Belita ging in Richtung der Speisekammer. »Ich bin gekommen, um Futter zu holen für… was ist das?«
Was zur Hölle? Lash duckte sich, als Belita sich zum Fenster umdrehte. Wie konnte sie mich sehen? Es war dunkel draußen und es gab kein Licht, das ihn hätte verraten können.
»Was ist los?«, fragte Naomi.
»Ich dachte, ich hätte was am Fenster gesehen«, entgegnete Belita.
Nackte Füße tappten über den Boden und Lash hörte, wie die Fensterscheibe höher geschoben wurde. Er hielt den Atem an, als Naomi heraussah. Wind kam auf und der Geruch von Jasmin und Vanille, gemischt mit Moschus, wurde durch die Luft herangetragen. Sie roch genau so sinnlich wie sie aussah.
»Ich sehe nichts.« Naomi zog sich in die Küche zurück.
»Ich frage mich, ob das wieder sie ist.« Belita öffnete die Tür der Speisekammer und holte eine Dose Hundefutter heraus.
»Wer, ‚sie‘?« Chuy nahm einen Dosenöffner heraus und reichte in Belita.
»Rebecca«, antwortete sie.
»Wer ist Rebec–au!«, rief Naomi. »Bear, hör auf mich anzuspringen. Ich bin nicht diejenige mit dem Fressen.«
Es gab einen Tumult und etwas klang wie das Klicken von Pfoten auf dem Boden.

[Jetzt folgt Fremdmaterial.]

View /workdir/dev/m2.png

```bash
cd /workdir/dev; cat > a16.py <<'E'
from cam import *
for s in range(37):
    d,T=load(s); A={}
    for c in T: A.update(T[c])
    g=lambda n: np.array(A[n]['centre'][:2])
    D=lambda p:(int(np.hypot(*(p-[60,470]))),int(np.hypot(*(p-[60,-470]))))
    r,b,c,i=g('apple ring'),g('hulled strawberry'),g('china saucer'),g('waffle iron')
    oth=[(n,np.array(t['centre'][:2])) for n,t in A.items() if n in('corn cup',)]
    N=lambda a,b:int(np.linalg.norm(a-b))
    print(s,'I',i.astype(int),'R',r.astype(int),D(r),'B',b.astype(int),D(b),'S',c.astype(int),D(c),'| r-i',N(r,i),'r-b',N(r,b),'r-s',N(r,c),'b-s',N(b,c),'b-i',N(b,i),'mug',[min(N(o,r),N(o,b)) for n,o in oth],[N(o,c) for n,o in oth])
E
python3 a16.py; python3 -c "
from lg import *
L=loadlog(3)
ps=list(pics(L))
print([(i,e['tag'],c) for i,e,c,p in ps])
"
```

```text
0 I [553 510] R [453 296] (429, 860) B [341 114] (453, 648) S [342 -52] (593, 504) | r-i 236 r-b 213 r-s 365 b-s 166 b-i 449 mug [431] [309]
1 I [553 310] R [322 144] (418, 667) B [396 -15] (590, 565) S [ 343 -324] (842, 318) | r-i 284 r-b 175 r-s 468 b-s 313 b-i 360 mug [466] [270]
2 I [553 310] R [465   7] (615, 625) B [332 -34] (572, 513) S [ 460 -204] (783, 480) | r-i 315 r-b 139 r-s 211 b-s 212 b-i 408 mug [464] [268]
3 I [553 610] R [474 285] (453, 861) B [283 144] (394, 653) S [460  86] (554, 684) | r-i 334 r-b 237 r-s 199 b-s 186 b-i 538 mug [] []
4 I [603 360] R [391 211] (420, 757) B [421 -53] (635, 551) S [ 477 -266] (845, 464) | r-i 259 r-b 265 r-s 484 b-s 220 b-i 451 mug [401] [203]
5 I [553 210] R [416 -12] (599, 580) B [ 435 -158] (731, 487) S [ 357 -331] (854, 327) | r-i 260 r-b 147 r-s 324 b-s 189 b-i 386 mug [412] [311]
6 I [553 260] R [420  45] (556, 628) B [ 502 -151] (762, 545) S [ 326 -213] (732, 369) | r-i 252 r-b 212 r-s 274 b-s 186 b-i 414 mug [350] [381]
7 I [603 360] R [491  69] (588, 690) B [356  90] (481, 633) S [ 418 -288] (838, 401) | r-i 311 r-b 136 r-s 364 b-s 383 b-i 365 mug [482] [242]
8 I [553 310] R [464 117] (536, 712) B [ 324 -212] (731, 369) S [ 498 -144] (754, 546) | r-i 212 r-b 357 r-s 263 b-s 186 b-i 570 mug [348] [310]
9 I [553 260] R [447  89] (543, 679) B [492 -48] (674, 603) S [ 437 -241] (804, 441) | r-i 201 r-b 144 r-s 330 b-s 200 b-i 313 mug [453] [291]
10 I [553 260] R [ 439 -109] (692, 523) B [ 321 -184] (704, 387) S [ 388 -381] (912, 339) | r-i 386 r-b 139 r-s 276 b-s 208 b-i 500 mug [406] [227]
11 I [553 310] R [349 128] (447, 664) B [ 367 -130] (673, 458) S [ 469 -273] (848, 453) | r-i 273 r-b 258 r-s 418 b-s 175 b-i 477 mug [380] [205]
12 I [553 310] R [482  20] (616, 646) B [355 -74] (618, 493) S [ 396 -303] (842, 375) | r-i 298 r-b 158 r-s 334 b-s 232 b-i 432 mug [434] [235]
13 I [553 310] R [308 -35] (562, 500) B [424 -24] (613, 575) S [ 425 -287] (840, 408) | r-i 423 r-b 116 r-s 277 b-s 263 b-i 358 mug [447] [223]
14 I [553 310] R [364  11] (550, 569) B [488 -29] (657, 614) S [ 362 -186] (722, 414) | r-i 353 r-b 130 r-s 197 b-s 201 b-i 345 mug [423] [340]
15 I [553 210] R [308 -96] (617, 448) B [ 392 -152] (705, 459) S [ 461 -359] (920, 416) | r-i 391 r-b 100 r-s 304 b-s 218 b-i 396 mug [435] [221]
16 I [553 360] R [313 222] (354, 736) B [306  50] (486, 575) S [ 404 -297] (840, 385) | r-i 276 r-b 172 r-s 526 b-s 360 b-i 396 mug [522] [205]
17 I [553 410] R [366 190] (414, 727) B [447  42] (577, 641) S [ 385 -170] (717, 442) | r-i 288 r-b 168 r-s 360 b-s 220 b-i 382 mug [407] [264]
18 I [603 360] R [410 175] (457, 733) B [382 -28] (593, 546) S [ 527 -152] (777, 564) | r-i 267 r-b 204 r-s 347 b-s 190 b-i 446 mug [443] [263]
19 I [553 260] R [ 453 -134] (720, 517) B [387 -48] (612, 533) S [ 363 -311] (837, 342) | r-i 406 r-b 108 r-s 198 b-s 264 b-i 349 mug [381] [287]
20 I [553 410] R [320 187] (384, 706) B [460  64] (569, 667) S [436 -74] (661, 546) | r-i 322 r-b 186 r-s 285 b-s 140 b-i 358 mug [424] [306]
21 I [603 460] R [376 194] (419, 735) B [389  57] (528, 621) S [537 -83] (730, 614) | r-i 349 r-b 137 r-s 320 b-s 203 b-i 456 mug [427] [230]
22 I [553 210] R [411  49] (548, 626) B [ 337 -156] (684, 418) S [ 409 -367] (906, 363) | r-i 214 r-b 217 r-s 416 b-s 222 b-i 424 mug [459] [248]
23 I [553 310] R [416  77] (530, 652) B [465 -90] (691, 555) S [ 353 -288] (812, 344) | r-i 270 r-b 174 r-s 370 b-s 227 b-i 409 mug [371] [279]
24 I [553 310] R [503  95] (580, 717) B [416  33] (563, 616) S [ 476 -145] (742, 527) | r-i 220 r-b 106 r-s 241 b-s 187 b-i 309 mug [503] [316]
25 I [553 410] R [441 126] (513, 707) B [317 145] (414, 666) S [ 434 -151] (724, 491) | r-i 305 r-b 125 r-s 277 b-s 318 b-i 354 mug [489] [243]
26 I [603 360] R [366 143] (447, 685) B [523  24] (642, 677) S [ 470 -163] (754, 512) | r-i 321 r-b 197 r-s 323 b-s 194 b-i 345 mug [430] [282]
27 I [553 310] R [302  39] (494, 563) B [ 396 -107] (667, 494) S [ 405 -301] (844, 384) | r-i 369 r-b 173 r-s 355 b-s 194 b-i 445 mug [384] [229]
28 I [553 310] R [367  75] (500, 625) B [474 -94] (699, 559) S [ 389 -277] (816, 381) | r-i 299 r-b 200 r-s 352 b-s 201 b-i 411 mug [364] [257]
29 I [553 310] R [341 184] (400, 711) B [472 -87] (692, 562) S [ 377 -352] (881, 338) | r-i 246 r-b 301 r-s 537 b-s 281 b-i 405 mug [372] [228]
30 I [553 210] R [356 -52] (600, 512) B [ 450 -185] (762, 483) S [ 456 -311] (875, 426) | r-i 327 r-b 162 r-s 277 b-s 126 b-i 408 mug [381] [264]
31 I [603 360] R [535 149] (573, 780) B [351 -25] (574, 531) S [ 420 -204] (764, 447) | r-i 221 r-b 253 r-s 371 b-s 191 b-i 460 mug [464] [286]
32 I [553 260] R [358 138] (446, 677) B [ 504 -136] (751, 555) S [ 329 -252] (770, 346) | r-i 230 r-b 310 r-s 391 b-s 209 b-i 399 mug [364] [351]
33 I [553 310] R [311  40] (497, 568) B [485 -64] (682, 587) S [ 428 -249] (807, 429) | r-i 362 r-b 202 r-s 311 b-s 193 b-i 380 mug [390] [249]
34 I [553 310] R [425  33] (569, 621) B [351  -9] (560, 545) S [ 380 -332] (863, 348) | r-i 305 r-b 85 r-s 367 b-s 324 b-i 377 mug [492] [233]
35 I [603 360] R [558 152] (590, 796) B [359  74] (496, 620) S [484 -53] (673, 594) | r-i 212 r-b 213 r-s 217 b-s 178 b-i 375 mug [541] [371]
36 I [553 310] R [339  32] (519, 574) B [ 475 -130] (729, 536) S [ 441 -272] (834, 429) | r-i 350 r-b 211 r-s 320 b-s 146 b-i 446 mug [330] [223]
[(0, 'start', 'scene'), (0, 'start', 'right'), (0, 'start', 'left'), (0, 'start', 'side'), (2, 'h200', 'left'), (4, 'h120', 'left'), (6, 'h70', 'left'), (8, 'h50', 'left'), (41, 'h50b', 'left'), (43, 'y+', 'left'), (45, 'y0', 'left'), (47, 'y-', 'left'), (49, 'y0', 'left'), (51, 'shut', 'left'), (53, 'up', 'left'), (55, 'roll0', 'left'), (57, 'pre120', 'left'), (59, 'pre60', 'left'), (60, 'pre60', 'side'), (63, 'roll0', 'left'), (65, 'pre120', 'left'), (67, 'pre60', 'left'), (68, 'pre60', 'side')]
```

»Belita, du musst Bears Krallen schneiden lassen. Sie zerkratzt mir die Beine.«
Verdammt, ein Hund. So gern Lash pelzige kleine Wesen auch hatte, er war noch keinem begegnet, das ihn mochte. Es war, als könnten sie fühlen, dass mit ihm etwas nicht stimmte. Er fragte sich, wie viel Zeit ihm noch blieb, bevor der Hund seinen Geruch wahrnahm. Würde Bear ihn angreifen, wie es die anderen in der Vergangenheit versucht hatten? Er kämpfte gegen den Drang an, einen Blick zu riskieren, um die Größe des Hundes einzuschätzen. Gebissen zu werden war kein Problem, weil er schnell heilte, aber er wollte sich lieber nicht mit den Schmerzen befassen. Wenn Bear seinen Geruch wahrnahm, würde es dadurch schwer werden, Naomi aus der Ferne zu beschützen.